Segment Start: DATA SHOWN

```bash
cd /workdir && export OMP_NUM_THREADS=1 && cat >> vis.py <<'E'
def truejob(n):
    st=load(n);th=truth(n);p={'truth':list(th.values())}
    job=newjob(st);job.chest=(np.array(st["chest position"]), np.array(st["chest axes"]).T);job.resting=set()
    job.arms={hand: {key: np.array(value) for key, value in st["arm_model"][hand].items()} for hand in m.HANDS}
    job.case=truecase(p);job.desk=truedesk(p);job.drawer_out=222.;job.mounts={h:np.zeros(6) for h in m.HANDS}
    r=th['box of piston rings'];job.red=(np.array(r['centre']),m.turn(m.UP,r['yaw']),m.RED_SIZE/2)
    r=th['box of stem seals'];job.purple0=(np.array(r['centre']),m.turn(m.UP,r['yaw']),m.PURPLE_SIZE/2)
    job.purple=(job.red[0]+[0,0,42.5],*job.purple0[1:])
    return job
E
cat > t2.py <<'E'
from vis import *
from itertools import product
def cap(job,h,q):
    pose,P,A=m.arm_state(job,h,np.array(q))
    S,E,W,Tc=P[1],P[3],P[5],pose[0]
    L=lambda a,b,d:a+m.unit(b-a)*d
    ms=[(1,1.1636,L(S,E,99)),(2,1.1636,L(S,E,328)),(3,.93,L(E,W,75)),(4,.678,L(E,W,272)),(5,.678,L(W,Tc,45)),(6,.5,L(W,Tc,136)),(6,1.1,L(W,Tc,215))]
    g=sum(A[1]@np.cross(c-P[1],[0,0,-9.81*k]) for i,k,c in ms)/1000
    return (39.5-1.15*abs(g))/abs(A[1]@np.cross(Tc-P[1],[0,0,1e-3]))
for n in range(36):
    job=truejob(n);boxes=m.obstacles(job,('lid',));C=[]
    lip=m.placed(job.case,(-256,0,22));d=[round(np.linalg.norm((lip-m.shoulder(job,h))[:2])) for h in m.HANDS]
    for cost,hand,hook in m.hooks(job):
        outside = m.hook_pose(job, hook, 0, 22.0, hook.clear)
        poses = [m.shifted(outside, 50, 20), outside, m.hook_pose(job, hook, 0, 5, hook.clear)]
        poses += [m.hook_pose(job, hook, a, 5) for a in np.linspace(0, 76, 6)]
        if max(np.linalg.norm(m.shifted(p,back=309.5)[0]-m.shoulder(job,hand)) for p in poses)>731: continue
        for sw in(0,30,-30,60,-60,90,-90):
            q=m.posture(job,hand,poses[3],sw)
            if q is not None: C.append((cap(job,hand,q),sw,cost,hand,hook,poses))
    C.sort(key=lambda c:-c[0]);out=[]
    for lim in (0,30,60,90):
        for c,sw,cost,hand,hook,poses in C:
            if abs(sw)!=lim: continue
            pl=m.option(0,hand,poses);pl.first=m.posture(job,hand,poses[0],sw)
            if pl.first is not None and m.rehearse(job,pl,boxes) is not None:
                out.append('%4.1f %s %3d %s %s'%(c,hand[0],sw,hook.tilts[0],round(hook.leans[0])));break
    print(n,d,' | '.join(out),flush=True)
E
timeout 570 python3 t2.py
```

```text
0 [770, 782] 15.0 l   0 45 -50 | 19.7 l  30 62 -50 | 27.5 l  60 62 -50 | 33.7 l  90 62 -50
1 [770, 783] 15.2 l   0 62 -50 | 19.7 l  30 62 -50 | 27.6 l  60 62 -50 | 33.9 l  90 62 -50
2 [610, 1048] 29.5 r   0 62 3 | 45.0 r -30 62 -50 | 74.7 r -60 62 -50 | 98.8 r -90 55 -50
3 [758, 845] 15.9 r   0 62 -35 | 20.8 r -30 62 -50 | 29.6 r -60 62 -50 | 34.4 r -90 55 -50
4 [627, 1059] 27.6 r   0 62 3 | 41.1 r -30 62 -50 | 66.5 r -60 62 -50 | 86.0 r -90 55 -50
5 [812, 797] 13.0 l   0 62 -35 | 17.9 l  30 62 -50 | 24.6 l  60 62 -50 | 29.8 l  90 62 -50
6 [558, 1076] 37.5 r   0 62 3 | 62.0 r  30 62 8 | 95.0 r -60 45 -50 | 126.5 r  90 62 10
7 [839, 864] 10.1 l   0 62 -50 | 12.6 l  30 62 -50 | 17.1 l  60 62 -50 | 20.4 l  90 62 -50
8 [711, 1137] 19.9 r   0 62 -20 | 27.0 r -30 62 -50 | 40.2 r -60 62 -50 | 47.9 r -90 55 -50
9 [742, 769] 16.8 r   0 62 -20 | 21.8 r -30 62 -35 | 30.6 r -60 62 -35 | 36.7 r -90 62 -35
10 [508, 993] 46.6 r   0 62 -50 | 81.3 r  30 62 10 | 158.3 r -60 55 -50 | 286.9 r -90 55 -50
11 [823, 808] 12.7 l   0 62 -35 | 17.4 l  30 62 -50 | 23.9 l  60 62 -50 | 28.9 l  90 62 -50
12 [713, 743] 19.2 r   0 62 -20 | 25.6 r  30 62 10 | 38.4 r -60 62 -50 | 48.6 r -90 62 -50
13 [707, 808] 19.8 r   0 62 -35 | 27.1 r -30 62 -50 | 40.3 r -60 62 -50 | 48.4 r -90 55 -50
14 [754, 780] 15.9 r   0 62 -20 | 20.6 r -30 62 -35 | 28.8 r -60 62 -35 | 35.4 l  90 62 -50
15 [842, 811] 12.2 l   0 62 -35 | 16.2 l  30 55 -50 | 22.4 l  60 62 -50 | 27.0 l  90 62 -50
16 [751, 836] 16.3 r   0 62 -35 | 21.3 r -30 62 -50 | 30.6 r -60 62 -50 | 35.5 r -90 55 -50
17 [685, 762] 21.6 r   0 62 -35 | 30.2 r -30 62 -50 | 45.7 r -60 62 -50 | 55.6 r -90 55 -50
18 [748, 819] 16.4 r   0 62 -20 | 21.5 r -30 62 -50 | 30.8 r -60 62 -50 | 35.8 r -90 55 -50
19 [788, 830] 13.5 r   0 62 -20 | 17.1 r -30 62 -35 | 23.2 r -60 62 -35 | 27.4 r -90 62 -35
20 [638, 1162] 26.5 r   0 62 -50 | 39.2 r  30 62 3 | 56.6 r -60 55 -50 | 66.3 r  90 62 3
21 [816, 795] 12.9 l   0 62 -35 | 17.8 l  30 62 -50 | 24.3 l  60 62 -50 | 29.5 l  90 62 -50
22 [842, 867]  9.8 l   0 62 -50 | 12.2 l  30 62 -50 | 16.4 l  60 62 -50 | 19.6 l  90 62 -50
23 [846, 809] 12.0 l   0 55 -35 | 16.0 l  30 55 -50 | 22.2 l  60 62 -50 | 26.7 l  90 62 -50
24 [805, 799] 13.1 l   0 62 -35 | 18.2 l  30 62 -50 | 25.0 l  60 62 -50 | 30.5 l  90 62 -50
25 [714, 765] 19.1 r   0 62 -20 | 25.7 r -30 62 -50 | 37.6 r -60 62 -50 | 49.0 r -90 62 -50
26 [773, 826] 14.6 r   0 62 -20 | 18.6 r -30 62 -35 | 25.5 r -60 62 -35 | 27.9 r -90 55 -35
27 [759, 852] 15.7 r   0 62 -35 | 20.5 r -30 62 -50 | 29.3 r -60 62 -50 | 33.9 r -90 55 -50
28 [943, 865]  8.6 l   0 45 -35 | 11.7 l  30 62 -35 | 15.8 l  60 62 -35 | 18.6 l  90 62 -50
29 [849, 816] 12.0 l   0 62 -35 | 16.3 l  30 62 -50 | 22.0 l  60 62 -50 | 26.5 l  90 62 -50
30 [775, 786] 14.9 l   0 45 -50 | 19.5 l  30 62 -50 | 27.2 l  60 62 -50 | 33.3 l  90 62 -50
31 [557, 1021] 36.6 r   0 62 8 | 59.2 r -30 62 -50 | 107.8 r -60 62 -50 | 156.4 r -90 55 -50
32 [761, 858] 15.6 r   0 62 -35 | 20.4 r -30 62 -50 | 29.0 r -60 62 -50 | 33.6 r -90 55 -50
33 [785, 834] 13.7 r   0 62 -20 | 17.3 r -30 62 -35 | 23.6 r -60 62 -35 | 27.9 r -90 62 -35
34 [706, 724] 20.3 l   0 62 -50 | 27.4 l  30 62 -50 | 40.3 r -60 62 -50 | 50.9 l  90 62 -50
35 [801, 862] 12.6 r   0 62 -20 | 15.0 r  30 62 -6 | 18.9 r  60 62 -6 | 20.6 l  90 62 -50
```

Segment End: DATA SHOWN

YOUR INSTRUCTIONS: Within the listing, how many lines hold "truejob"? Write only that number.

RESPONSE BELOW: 2